気に入らない相手は別だがそれでも相手は選ぶ。

本気で相手をしようとすれば……もしかしたら力が入りすぎてしまうかもしれない。

そんな事で学園を退学になるわけにはいかないのだ。

 

「いえ、謹慎はしなくて結構です」

「……はぁ、それでは何でしょう?」

「―――あなたには今後学園の生徒である間、"守護獣召喚の魔法を禁じます"」

「はぁ………………はぁ!?」

 

一瞬納得しかけて、その後すぐに驚愕した。

まさか魔法の限定的封印とは……一体どんな罪なのだろうか。

 

「あんな失敗魔法に少し厳しすぎませんか?」

「……失敗? あれが?」

「………………え?」

「あれは成功ですよ、間違いなく」

 

あれが……成功?

あんなただ爆炎が舞っただけの魔法が?

威力としては確かに強力だろうけど、あんなの法術よりタチが悪い。

それも使用後私は気を失ってしまった。

それもそうだろう、魔力が底に尽きて体力が無くなり思考すらも停止させておいたのだ。

少しの衝撃だけでも耐えきれる状態じゃない。

つまりあの魔法は本当に使えない、あれじゃあ誰も殺せないだろう。

 

「成功ですか……あれで」

「成功ですよ、あなたが思っている以上に"アレ"は成功です」

「へー、そうなんですか」

「そうですよ、事の重大さがわかりますか?」

 

わかりません、麻衣子は即座にそう答えた。

学園長はそんな麻衣子に対し深い深いため息をついた。

 

「普通の守護獣魔法では問題はありません、精々強力なものでワイバーンクラスの魔物でしょう」

「…………へ? あんなに弱い?」

「翼竜種は決して弱くはありませんよ、しかし―――あなたは何を召喚しようとしました?」

「あー……成る程」

 

何が言いたいのかわかってしまった。

確かに、ワイバーンクラスで強力と聞くと自分がどんなものを召喚しようとしたのか分かってしまう。

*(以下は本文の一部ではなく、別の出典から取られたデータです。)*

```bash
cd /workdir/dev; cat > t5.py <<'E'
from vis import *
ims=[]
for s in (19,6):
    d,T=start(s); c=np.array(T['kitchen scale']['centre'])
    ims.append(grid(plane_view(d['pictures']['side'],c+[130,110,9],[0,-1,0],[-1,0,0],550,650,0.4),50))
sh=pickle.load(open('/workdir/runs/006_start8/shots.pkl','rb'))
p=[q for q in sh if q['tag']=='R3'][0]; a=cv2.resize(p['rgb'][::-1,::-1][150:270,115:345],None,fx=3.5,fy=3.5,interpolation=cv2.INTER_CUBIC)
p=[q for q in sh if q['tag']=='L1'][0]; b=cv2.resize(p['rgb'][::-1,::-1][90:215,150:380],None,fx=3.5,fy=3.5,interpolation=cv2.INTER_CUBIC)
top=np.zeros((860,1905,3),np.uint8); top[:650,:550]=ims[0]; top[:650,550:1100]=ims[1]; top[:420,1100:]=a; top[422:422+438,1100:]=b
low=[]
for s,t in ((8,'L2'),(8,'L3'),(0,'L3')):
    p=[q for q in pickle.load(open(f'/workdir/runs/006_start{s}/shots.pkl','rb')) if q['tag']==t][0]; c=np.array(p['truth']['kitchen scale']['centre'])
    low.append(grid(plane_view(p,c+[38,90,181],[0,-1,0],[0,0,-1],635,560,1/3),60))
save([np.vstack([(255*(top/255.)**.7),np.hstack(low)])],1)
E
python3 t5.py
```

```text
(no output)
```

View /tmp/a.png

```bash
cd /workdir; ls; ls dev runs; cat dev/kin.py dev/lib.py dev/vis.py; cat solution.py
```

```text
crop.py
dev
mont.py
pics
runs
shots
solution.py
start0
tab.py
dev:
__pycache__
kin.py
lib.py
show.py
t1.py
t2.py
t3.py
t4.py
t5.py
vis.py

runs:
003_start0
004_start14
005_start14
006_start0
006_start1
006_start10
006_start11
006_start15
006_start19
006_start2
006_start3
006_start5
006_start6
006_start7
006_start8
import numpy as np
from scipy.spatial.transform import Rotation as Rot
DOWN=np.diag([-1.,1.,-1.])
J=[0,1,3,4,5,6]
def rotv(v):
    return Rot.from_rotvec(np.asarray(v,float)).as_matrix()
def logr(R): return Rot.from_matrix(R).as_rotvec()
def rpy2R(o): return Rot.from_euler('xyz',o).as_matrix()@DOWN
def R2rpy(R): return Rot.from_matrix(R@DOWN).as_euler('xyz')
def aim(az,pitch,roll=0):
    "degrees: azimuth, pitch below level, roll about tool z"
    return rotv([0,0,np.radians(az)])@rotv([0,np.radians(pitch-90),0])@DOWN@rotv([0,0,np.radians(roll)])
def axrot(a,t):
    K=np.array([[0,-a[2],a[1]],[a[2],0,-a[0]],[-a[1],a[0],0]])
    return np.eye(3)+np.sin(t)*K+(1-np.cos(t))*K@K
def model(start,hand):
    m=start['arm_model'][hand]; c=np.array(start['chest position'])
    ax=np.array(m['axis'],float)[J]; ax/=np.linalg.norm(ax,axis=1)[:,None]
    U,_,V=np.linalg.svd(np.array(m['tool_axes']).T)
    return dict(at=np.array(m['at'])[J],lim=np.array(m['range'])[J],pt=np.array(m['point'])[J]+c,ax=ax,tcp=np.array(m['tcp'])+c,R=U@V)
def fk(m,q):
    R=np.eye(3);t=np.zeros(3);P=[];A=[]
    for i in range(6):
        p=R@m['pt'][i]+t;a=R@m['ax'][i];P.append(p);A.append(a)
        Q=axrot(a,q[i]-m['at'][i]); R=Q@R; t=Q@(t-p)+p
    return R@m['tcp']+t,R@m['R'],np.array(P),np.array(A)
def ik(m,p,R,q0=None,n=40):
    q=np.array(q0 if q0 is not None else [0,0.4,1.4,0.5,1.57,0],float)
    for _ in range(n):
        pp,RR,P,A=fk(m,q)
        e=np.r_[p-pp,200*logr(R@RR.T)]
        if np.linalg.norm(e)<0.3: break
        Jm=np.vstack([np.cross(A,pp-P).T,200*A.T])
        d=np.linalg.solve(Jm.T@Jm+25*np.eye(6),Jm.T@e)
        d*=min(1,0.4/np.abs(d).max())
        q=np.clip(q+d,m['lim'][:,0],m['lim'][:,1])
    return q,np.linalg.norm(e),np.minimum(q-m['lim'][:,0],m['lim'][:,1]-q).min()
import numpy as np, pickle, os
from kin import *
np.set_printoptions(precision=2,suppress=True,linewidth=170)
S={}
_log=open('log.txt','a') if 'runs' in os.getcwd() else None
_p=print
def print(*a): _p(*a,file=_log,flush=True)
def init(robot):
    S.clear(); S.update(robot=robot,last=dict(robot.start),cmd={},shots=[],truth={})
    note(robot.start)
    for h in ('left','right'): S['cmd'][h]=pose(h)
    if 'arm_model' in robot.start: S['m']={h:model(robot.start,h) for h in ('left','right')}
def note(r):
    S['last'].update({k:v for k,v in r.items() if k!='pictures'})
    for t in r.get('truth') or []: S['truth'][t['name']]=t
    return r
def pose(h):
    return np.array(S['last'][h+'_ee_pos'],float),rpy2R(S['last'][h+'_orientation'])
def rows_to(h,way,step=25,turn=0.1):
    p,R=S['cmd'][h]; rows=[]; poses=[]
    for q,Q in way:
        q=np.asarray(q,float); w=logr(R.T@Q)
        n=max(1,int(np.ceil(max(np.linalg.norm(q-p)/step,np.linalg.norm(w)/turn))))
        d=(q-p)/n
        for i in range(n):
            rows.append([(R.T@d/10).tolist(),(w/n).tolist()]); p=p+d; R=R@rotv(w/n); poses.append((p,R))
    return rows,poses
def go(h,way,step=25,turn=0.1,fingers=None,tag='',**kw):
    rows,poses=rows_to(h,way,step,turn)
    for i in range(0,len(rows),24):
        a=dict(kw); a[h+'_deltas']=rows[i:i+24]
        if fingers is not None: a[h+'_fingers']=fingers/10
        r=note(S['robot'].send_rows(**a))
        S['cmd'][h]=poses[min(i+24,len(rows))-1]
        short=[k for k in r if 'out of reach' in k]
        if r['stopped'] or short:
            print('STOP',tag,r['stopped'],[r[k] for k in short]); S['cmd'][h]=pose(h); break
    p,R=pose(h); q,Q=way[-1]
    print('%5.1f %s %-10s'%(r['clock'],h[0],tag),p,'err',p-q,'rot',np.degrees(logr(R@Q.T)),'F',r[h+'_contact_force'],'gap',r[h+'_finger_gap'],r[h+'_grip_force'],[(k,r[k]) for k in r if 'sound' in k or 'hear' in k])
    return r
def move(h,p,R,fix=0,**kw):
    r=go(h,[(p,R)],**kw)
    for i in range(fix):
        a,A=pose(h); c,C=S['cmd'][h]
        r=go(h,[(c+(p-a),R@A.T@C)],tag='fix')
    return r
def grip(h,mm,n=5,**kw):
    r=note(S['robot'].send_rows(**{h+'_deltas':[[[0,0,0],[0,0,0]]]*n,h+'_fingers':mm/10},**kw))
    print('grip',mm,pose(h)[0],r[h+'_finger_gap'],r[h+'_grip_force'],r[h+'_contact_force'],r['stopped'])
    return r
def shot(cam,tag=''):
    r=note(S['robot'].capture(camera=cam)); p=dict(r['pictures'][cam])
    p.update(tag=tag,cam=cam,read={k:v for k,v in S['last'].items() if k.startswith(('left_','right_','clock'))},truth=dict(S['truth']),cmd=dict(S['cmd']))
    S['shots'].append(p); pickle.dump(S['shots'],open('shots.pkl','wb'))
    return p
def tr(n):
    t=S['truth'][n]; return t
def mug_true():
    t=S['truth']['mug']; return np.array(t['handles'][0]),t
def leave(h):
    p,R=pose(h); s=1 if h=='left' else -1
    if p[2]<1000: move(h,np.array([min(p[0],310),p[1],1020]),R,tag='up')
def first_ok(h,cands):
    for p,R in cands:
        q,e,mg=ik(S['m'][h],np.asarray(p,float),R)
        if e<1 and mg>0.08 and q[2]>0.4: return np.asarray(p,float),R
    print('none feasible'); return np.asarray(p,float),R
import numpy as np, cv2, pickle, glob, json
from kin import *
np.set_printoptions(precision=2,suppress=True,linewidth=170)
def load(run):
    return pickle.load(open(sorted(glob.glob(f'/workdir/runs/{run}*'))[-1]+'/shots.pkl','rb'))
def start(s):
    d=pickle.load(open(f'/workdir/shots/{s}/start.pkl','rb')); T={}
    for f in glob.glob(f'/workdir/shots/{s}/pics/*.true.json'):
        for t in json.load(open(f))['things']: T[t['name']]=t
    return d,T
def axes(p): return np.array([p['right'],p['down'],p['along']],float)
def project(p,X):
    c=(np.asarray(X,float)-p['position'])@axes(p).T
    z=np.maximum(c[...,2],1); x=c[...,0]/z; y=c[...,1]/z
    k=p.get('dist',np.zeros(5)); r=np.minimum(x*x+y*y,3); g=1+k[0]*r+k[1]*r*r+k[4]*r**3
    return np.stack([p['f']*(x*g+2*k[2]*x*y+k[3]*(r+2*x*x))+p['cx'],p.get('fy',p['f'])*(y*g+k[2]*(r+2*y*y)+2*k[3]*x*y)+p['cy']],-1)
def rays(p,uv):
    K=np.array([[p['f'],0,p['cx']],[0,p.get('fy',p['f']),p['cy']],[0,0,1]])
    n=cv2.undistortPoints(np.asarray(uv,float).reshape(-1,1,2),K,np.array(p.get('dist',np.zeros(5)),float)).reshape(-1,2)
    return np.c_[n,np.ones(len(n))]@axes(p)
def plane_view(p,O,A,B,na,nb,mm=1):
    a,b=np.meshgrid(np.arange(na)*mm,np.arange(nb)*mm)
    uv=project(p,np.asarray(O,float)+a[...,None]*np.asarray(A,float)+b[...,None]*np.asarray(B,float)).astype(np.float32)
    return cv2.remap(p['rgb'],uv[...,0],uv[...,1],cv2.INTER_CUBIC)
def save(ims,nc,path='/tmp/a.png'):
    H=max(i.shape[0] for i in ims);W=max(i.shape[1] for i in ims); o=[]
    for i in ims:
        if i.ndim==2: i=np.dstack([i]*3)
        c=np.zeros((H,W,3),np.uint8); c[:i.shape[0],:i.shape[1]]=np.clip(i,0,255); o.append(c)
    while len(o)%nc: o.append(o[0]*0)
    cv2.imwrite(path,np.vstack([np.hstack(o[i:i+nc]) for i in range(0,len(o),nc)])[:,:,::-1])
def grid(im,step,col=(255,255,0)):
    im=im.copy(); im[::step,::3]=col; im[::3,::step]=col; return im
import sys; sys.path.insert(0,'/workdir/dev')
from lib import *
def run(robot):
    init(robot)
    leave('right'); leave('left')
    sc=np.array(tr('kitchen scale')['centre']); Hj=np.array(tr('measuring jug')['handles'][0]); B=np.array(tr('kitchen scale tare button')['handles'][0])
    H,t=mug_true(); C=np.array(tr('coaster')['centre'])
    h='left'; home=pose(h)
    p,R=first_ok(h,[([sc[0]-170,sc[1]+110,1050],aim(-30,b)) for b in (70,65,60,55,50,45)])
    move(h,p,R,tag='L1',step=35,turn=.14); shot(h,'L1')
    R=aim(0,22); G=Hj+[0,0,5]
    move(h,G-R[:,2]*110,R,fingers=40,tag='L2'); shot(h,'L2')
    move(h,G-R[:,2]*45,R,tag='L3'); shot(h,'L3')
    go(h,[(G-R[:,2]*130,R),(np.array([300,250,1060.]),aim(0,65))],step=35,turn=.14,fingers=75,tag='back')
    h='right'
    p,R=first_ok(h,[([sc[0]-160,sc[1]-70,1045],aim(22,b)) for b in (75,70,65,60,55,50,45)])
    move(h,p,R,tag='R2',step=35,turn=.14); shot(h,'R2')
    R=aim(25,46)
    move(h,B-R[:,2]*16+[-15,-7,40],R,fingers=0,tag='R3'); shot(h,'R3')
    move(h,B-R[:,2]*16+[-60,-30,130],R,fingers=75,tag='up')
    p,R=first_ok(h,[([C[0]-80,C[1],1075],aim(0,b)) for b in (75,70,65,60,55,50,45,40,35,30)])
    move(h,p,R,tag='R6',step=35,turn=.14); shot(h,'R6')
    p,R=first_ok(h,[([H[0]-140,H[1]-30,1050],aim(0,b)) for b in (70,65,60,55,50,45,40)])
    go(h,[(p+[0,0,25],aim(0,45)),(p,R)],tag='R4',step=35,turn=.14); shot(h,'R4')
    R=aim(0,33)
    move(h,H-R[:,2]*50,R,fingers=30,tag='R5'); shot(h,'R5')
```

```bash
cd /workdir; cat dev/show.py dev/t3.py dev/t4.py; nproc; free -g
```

つまり召喚魔法はそれほど強い魔物は召喚出来ないという事なのだろうか。

うーむ、すると"アレ"は魔法に限界以上の不可がかかって暴発したって事なんだろうか。

となると……アレは無謀な賭けだったって事?

 

「確かにあれで成功なら使えない魔法ですね、わかりました」

「……何か勘違いされてるようですが」

「―――え?」

「あれはあなたのせいではありません、あれは"部屋"のせいです」

 

学園長が言うにはこうだった。

麻衣子が使用した訓練場では"上級魔法"の扱いを禁止している場所だった。

だけど守護獣召喚のレベルは初級レベル、そんなに難しいものじゃない。

しかし―――麻衣子が召喚しようとしていたものが問題だった。

守護獣魔法は発動こそ初級レベルだが、召喚するものによって中級にでも上級にでも跳ね上がる。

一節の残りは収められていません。